No discouraging words. No disparaging words. A painful pleasure to read.

April 06, 2008

Joan's 75th

Last night Simone and I attended Joan's 75th birthday. Ordinary? Not really. Joan circles the globe every couple of years it seems. One daughter has homes in Manhattan and Paris. Another daughter does UN work in Africa. Another daughter, I don't recall what she does but it's important. One son-in-law is an international journalist whose feature stories appear in the New Yorker, the Washington Post, that ilk. The other son-in-law has a technology firm and told a truly amusing-slash-scary tale of being stranded in Samara (Russia) when his jet's reverse thruster failed.

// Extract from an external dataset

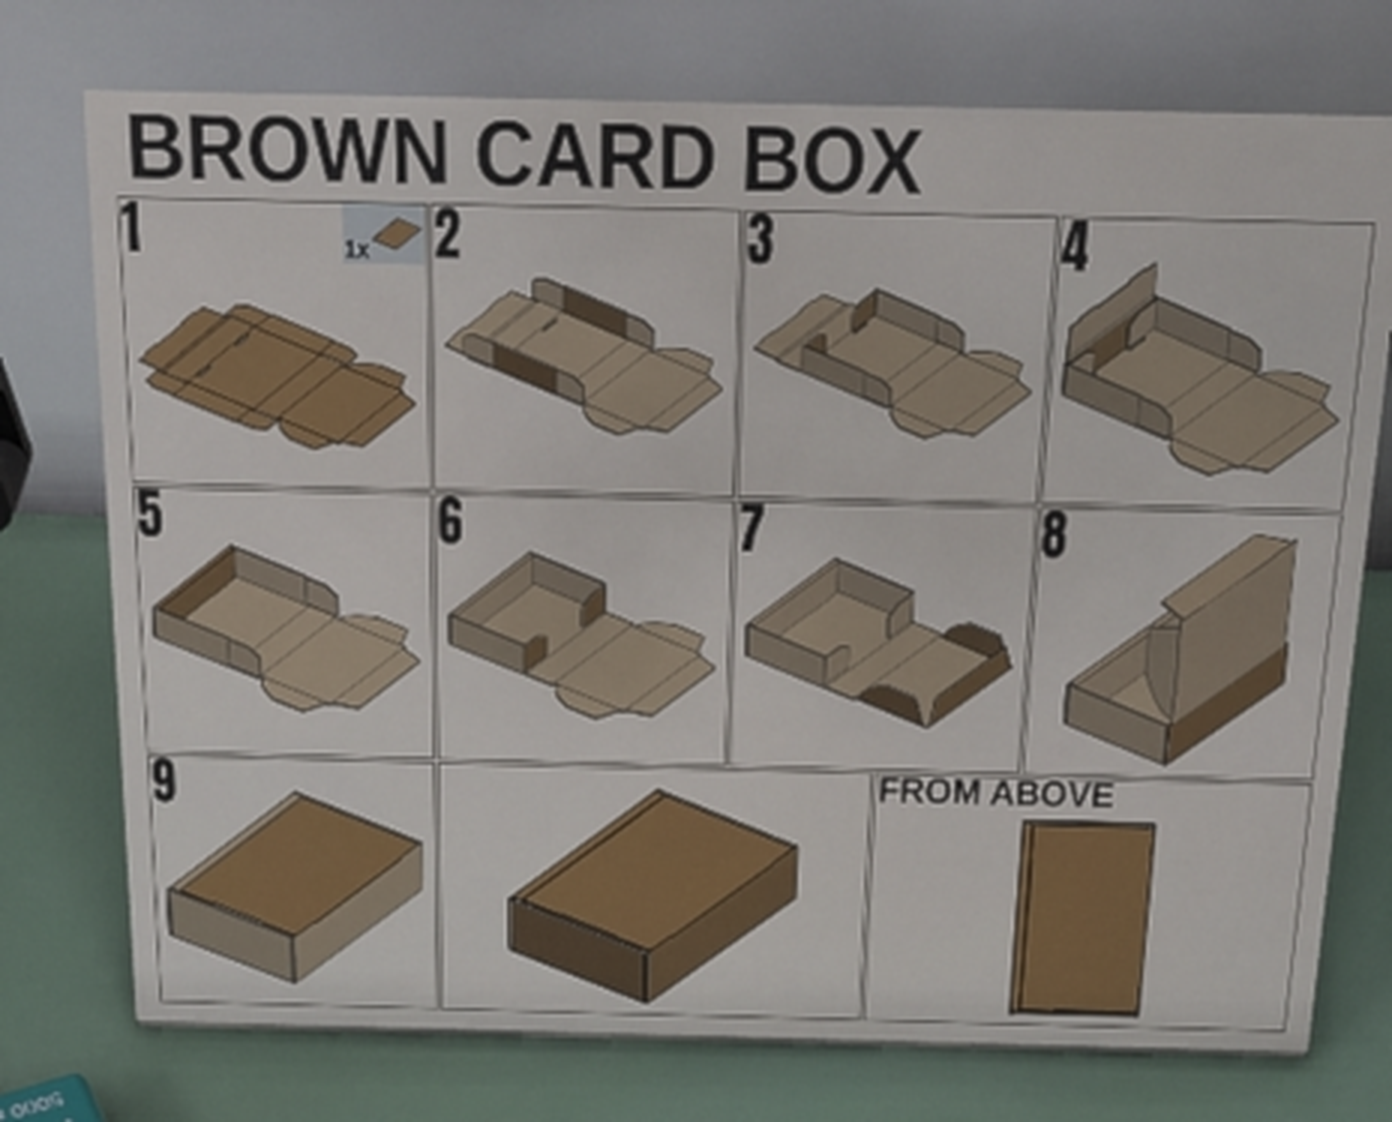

Worst case: his bribes-wrangler was nowhere to be found, and Jim had $20,000 US secreted in his underwear. Last year, this happened? At our table: the librarian who took a post-retirement post setting up Dubai's university library system. Interesting place, Dubai: you never meet a native (there are only 200,000); it's all ex-pat and more modern than Disney World. The room was full of people who knew Dubai. Understand, we were seated in the University Club, in Providence, RI. The club is a former bastion of male Anglo privilege. Within recent memory, wimmen were not allowed thru the front door. History now. Most of Joan's friends, seems, are named Susan, oddly enough. I traded cedar waxwing sightings with the former ambassador to Nigeria, our friend, Bill and his artist wife, Susan (there's that name again); Susan's awfully good, but has given up the gallery rat race. That morning trimming brush out by the 250-million-year old gabbro extrusion behind our house I heard determined rustling. Looked up. A rumptious flock of cedar waxwings -- crest, black eye stripe, safety yellow band across their tails -- ripped the blue berries from a 15-foot cedar. Bill says they're migrating. And, while he has the state rock, Cumberlandite, an unusually heavy, slightly magnetic mineral, on his land; he's baldly jealous of my gabbro -- "rotten rock" so-called because you can crumble it between your fingers -- which I use to fill ruts in my driveway.